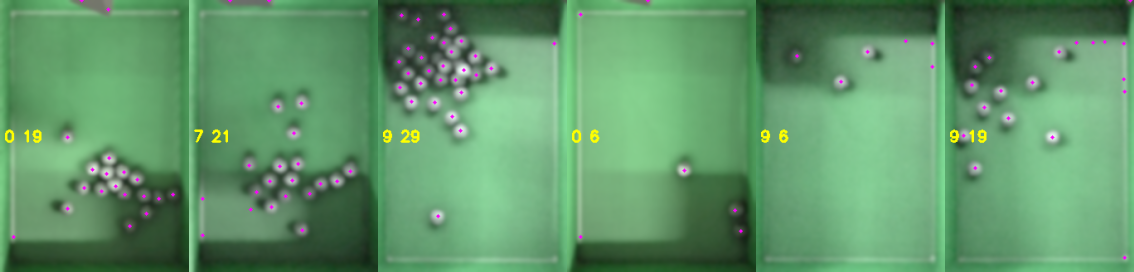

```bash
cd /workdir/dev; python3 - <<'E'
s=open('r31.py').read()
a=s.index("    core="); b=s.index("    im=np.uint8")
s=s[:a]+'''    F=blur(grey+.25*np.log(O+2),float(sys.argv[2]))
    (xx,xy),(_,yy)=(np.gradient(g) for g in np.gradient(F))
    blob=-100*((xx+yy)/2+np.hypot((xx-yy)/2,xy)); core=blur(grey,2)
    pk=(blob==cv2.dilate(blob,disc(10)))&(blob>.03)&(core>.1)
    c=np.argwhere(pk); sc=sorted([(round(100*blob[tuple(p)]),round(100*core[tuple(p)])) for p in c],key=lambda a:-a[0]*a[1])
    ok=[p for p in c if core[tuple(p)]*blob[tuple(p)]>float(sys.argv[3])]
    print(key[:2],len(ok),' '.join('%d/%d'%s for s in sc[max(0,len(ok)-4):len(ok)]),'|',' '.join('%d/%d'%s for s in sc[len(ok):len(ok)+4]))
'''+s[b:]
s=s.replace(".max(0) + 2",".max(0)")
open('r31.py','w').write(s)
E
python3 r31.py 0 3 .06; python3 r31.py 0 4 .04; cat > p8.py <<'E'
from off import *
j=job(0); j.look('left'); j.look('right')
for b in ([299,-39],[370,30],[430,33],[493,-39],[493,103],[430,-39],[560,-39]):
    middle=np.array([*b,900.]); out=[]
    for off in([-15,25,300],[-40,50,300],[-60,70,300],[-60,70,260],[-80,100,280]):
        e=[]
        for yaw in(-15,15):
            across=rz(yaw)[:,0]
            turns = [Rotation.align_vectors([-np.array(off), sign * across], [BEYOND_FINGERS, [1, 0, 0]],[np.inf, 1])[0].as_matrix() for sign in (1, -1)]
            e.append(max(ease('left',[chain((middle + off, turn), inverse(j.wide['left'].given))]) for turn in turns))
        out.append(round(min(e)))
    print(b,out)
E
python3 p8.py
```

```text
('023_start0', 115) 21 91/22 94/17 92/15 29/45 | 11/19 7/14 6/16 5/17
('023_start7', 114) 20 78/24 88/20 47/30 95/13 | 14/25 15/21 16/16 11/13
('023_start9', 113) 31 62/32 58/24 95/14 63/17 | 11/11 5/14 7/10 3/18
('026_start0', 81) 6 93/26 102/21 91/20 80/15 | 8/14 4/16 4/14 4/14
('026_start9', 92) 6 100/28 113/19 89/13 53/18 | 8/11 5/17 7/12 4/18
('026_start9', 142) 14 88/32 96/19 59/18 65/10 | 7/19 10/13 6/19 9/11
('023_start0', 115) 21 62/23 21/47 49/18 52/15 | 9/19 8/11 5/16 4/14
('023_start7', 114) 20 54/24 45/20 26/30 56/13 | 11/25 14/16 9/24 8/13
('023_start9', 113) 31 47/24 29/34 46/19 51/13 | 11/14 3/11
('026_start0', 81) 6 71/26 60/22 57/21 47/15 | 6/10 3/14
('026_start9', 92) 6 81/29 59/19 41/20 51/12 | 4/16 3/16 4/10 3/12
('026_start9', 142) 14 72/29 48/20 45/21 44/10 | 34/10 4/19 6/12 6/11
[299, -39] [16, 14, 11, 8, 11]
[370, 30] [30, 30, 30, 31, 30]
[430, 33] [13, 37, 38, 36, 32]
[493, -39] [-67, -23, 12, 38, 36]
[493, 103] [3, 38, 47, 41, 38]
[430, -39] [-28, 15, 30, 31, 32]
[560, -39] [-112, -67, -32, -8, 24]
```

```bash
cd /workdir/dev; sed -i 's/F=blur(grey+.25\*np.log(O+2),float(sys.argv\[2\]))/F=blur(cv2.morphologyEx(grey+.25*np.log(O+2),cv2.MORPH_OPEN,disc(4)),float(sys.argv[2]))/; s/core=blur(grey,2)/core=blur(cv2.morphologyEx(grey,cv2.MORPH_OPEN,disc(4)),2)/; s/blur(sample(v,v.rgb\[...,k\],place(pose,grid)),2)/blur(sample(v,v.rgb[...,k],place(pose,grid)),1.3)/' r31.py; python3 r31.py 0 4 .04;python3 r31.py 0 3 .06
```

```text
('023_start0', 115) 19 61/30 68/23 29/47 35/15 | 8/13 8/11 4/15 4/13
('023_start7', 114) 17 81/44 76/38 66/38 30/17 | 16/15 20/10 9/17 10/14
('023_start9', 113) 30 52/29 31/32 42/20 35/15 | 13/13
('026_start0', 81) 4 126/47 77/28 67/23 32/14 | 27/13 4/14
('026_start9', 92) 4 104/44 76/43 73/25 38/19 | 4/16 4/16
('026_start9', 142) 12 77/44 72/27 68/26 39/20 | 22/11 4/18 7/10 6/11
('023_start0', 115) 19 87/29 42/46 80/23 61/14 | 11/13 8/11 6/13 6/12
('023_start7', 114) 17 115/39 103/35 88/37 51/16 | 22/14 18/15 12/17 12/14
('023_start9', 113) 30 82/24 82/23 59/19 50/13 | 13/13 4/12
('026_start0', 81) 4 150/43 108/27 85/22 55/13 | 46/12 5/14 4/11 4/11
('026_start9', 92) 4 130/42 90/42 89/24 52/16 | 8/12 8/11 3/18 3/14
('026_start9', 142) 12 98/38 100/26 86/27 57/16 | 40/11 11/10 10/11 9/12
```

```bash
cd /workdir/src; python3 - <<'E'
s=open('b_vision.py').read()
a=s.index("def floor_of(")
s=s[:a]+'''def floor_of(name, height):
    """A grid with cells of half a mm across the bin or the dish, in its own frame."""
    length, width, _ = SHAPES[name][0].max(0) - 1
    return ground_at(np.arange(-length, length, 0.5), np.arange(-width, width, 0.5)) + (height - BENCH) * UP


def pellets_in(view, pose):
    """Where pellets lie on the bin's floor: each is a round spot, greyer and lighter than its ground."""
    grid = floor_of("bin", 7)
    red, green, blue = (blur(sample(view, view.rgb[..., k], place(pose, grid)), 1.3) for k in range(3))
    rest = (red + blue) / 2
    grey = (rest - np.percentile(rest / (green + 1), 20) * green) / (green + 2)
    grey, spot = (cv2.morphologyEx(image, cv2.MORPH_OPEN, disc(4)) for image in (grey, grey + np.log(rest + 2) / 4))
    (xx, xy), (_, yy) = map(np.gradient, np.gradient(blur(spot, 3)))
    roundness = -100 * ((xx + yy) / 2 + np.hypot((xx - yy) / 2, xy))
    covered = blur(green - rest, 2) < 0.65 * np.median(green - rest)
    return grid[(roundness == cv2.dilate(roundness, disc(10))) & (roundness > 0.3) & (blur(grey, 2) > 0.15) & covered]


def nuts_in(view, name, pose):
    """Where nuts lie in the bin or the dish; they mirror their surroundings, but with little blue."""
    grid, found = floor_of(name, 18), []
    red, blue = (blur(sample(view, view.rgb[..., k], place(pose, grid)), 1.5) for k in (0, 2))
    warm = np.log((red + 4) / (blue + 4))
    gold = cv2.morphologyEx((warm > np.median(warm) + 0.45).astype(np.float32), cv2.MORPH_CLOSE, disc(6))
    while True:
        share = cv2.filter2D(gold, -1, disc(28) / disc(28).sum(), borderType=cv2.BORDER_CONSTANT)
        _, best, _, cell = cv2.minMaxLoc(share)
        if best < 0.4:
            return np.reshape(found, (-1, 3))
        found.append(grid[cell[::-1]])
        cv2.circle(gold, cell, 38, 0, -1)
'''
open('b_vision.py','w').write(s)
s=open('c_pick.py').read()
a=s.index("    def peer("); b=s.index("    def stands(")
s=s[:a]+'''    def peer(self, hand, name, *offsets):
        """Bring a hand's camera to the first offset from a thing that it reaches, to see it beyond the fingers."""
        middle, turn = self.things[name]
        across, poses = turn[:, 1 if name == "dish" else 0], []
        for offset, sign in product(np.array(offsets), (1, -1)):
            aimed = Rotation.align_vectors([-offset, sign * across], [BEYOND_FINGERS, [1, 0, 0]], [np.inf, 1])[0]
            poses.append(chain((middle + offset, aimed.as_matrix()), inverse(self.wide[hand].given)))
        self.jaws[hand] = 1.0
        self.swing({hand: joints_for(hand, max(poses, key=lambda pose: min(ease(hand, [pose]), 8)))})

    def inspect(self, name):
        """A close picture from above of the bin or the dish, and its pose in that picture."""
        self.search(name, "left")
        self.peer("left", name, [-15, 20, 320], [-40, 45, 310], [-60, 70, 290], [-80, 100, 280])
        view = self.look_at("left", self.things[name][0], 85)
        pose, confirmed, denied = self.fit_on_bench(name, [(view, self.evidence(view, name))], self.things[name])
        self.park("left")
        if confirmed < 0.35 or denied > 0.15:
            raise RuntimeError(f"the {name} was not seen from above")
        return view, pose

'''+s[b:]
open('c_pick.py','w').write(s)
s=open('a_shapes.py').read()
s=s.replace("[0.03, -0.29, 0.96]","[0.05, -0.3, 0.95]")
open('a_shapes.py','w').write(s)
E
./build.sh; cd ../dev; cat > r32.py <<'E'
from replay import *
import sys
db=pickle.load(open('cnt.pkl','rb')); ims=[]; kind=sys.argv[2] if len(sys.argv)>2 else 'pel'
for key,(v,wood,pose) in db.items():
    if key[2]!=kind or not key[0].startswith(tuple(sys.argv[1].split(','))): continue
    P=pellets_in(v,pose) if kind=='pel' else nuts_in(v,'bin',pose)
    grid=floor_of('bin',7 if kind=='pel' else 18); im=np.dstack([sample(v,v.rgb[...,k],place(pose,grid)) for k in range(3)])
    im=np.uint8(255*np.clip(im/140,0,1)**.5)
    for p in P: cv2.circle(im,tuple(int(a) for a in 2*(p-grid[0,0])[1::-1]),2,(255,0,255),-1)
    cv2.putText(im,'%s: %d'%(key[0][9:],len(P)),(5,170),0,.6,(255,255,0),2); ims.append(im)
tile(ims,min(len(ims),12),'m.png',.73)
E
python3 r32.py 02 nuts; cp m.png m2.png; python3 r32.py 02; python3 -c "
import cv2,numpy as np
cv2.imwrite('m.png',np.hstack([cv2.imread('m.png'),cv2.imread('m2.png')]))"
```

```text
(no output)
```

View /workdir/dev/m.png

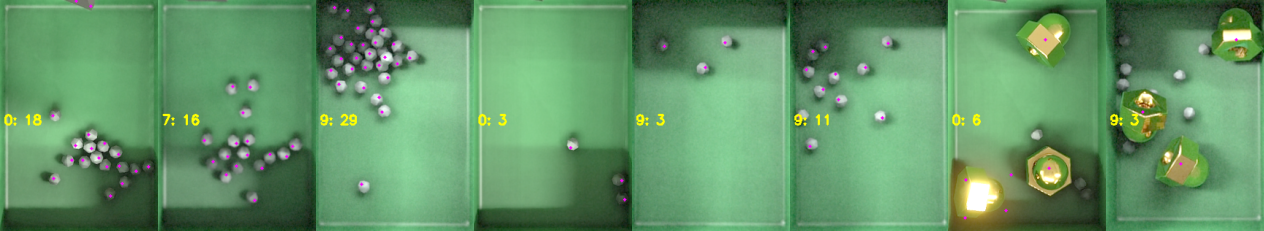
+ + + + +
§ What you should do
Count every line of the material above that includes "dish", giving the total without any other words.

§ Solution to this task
4